Un peu inquiet quant à son devenir immédiat. Mais mieux valait encore se lancer dans une aventure incertaine que de continuer encore et toujours à ressasser les mêmes idées contestataires sans se donner les moyens de les faire vivre.
Du moins en ce moment, tel était son point de vue. Il avait bien essayé d’accrocher les marginaux qui peuplaient le Nord-Sud pour les associer au projet, mais, pour le moment du moins, cela n’avait pas franchement percuté. Alors autant lancer l’histoire avec le peu qu’ils étaient. Si ensuite cela marchait un peu, il y aurait toujours moyen de relancer le débat.

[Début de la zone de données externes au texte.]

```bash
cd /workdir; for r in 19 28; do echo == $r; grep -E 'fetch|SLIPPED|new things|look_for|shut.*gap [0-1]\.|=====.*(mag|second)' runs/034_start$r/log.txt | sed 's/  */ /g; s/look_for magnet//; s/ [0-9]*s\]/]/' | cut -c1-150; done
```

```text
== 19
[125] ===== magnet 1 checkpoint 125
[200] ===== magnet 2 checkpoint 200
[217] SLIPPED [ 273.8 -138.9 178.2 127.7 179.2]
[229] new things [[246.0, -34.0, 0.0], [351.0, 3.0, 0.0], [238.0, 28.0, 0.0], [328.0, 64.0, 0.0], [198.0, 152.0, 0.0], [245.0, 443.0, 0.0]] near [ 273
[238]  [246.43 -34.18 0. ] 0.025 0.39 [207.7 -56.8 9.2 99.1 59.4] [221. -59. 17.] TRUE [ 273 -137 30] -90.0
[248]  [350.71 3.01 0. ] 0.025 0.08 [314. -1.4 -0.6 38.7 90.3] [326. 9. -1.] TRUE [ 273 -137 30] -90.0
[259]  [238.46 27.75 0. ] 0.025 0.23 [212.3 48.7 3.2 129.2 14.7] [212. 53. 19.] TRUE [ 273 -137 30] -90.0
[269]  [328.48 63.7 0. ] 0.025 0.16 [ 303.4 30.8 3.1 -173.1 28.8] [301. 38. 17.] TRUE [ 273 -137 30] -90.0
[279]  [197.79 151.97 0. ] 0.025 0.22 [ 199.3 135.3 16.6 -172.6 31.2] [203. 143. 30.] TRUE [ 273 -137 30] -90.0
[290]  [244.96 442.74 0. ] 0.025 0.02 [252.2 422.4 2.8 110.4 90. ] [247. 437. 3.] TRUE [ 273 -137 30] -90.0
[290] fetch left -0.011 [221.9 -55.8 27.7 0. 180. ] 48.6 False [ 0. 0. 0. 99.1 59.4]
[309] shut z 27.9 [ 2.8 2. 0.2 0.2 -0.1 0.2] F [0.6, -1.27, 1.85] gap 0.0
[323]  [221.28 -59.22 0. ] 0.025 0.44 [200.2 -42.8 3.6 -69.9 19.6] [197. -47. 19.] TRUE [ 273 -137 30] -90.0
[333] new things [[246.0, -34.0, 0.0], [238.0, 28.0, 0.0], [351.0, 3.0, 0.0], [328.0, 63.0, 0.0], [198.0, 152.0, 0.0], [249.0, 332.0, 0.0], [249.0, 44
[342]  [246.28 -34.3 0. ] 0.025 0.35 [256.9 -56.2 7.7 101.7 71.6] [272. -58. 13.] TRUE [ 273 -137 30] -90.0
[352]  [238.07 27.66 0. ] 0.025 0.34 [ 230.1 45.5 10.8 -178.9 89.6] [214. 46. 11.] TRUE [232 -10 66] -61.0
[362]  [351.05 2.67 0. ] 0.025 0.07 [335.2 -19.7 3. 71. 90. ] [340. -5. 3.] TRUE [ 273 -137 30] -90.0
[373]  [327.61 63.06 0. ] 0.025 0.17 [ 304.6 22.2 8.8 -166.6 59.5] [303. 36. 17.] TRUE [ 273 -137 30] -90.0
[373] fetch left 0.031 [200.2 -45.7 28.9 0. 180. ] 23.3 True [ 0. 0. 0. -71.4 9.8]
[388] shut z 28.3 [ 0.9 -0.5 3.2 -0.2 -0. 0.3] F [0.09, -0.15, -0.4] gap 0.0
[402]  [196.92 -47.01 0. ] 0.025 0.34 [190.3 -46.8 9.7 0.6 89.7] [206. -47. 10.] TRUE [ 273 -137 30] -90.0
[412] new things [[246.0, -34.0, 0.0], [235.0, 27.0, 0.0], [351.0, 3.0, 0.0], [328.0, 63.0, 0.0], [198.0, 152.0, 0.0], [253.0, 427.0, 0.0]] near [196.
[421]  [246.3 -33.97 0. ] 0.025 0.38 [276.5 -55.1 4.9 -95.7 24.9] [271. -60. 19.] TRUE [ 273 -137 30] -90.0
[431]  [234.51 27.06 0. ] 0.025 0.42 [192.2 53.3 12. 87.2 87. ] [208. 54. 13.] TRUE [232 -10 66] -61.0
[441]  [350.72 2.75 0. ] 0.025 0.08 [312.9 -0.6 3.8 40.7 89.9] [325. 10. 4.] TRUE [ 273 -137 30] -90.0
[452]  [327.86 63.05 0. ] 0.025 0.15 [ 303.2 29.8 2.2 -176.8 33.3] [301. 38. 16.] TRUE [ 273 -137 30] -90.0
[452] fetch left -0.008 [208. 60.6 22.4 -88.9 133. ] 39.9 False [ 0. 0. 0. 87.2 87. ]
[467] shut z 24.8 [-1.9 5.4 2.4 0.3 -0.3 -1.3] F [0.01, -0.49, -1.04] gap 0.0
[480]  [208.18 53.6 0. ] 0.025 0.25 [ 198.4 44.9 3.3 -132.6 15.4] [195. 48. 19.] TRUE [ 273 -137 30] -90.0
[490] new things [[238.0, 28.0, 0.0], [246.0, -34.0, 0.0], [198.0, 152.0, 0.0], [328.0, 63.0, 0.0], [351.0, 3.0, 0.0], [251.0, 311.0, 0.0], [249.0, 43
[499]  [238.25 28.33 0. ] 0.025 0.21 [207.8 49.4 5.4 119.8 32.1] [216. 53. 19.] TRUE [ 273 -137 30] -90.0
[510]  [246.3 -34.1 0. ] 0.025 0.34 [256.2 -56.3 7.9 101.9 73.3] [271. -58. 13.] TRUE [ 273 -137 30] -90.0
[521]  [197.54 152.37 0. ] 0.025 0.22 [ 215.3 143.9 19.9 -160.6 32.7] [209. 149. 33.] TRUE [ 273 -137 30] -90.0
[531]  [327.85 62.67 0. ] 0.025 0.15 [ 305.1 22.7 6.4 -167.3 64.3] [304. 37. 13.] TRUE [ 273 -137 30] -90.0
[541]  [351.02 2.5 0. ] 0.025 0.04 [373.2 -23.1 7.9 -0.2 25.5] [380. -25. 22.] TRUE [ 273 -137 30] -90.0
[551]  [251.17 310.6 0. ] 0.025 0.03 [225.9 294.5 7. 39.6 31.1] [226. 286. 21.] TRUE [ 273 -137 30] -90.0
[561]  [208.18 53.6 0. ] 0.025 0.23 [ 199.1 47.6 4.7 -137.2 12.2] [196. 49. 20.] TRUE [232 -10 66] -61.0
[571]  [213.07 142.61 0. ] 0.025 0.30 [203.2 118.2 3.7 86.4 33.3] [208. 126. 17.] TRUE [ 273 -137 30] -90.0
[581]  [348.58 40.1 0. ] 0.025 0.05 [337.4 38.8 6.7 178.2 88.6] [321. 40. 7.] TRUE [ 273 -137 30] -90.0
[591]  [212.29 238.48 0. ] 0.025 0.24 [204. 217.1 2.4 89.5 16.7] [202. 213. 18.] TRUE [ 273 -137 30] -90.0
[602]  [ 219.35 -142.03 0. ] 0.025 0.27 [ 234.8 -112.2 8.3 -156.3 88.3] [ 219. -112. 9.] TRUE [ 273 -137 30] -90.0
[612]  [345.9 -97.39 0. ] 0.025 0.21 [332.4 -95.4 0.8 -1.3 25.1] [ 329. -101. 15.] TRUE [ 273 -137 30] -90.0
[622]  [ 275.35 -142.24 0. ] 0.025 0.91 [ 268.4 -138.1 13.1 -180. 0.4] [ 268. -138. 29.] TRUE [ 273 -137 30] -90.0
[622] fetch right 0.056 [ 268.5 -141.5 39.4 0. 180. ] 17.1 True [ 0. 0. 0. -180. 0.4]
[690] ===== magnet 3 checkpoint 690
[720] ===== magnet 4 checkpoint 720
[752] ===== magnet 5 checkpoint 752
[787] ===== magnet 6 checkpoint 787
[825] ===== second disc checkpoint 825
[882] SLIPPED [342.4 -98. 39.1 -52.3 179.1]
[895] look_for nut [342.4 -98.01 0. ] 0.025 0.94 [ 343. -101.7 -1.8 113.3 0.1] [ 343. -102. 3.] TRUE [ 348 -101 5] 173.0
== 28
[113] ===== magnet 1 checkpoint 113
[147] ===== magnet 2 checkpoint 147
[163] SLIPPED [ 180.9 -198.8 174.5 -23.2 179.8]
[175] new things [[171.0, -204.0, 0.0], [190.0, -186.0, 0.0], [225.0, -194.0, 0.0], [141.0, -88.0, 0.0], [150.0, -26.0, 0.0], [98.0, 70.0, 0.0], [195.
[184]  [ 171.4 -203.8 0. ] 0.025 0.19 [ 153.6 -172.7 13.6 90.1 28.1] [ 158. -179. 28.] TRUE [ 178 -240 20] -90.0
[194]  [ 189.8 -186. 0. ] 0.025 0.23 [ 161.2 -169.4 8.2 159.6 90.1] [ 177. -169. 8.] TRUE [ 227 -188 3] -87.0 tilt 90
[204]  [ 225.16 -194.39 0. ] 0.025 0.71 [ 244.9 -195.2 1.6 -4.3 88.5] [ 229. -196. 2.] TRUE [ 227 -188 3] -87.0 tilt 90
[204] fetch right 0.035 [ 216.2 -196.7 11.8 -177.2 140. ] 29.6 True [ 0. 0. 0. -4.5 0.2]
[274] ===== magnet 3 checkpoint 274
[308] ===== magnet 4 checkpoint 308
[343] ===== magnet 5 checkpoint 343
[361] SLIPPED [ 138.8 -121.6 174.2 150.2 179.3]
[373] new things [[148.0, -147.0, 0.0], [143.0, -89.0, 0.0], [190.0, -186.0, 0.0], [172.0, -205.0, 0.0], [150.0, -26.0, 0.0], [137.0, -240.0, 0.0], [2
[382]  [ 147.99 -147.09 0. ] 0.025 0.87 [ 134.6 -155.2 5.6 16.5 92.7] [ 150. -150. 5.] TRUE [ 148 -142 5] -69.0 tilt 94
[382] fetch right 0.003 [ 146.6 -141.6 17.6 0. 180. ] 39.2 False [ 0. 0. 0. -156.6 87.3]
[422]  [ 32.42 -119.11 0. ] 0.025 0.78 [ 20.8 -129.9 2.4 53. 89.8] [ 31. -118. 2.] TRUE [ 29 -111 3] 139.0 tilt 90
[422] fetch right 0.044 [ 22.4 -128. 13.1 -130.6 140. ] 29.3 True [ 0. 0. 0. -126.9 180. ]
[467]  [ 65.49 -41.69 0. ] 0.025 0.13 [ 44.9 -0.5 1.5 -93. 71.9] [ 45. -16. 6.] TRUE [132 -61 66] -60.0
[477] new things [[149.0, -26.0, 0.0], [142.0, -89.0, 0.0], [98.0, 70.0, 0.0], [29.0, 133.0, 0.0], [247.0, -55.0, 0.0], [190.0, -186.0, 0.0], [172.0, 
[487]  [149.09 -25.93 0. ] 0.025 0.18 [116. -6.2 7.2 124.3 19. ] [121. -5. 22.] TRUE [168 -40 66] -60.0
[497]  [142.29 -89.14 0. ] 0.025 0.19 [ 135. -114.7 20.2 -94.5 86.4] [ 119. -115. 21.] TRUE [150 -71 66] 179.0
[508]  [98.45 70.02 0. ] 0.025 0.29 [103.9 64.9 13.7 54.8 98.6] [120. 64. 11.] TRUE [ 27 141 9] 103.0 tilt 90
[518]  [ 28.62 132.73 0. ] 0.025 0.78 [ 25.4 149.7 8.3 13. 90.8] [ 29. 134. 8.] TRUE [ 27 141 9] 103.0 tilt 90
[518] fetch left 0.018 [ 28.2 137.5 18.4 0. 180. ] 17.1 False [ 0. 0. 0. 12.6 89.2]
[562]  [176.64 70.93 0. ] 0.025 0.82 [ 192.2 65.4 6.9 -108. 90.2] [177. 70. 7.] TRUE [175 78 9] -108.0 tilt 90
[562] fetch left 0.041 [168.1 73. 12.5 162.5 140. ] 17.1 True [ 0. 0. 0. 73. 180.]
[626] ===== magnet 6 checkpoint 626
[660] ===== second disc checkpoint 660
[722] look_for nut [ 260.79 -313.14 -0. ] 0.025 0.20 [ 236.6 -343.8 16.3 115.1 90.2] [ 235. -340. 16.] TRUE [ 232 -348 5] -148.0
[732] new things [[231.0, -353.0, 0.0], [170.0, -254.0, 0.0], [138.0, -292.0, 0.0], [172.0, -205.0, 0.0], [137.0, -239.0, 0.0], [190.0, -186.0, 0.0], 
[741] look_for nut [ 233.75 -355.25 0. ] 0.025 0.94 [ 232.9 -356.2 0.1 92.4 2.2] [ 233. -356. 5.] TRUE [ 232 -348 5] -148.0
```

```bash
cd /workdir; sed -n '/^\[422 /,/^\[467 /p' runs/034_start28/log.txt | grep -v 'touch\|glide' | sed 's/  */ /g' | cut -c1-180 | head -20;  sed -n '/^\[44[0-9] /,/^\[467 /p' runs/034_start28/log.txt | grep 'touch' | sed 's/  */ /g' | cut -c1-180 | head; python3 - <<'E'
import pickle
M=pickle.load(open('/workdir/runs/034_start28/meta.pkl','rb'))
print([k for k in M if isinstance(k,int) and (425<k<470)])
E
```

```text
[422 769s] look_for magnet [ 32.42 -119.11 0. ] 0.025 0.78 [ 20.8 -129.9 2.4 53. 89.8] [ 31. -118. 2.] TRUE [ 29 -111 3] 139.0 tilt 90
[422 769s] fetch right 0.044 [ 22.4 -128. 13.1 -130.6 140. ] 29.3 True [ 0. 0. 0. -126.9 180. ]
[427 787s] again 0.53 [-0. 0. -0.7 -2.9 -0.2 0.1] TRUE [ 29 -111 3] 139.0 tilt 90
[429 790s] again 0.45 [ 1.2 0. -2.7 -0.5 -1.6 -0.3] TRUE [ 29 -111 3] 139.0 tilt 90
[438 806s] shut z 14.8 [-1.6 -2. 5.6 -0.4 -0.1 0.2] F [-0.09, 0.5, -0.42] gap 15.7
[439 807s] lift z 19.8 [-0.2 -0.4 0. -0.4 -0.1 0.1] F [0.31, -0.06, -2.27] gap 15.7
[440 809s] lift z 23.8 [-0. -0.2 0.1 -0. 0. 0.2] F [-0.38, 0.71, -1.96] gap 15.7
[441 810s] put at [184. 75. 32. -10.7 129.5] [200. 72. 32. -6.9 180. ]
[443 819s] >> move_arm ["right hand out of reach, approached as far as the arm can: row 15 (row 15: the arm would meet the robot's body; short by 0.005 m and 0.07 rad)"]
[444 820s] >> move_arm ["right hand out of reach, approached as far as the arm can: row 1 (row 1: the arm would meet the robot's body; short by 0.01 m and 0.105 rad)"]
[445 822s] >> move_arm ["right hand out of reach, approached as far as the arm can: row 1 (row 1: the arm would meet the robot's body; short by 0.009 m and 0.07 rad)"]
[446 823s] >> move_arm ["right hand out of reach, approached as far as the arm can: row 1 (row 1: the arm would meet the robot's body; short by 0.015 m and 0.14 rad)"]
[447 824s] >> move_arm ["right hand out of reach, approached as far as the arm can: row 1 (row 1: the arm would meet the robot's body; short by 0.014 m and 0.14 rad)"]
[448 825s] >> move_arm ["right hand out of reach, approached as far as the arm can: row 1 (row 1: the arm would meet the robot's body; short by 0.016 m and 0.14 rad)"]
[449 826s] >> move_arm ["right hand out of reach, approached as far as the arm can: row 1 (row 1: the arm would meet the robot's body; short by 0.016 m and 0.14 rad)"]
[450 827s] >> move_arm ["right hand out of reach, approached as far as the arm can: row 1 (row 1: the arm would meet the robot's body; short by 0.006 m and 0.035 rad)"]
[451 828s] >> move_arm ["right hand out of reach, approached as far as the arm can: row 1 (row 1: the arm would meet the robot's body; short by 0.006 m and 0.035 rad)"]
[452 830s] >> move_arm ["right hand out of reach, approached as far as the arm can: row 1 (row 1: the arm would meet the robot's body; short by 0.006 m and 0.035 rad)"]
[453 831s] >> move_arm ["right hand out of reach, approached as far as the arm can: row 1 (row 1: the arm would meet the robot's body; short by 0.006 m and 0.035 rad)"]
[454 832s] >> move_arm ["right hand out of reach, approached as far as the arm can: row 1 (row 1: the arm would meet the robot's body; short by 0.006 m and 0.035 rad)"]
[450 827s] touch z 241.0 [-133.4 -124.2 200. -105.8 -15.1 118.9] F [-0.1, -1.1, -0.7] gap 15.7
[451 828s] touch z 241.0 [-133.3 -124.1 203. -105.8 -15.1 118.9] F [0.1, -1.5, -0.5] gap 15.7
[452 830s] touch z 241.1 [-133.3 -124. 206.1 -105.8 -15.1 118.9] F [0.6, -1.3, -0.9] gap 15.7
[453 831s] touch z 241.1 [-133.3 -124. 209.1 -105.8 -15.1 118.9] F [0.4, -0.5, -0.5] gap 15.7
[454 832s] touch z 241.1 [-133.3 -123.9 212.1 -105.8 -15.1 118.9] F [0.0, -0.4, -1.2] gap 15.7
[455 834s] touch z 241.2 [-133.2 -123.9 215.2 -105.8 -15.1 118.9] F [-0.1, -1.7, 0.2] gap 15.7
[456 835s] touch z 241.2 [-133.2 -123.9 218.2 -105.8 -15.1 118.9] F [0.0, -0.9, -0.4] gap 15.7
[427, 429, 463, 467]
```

Mais d’abord lancer la structure. Les gars du local de la rue des Vignoles, les ex-squatters associatifs comme ils s’appelaient eux-mêmes n’avaient pas été très chauds pour leur louer ce local dont ils ne faisaient rien, il fallait encore qu’ils en discutent entre eux. Mais c’était jouable à priori.
Les autres, ceux du 19ème rue de Crimée, les occupants rénovateurs, avaient été beaucoup plus froids, pour ne pas dire indifférents. Peut-être parce que justement ils en sortaient de ce genre d’expérience et qu’ils étaient fatigués. Mais n’empêche qu’il avait été choqué, ils auraient du être quand même un peu contents de voir la relève arriver.
C’est quand même pas tous les jours qu’un collectif d’individus se rassemble pour monter un bar sauvage doublé d’un projet de libres discussions conviviales pour tenter de faire en sorte que toutes ces belles paroles contestataires et indignées qu’ils entendaient partout, deviennent des actes de résistance collective et des tentatives de créer un monde nouveau.
C’est tout juste s’ils avaient promis de faire passer le mot dans la bande. Bizarre. Avec en plus cette habitude de se renvoyer la balle les uns les autres « Mais allez voir ceux du 19ème, ces histoires de café c’est plus leur truc à eux » et les autres « Mais allez voir ceux du 20ème, ils ont un local, ils n’en font rien, il vont vous aider ! »
S’ils avaient toujours été aussi solidaires que cela entre eux et s’ils avaient toujours été aussi ouverts que cela à accueillir de nouvelles têtes, c’était finalement pas très étonnant qu’ils se soient fait virer de leurs squatts !
Il en conservait une impression d’absurdité profonde. Ainsi c’était cela les « mythiques » squatters parisiens qui appelaient régulièrement par voix de presse la population à se rebeller contre les conditions de vie imposées par la mafia politico-immobilière qui régnait sur la ville.
Si le moindre des crétins curieux de quartier les avaient vus comme lui venait de les voir, c’est sûr qu’il n’avait, à juste raison, eu aucune envie de les suivre.
Mais bon, ils essayeraient de faire mieux. Ceux qui déposaient les armes dans un sentiment d’échec et d’impuissance, avaient toujours eu au moins le mérite de préserver ces armes et de les transmettre.
A eux de s’en servir maintenant !
Le café Projets Grands Espaces en tout cas verrait le jour.
Puis le temps du grand squatt U.S.I.N.E. ( Utilisation Subversive des Intérêts Nuisibles aux Espaces) à Montreuil, capharnaüm des énergies radicales.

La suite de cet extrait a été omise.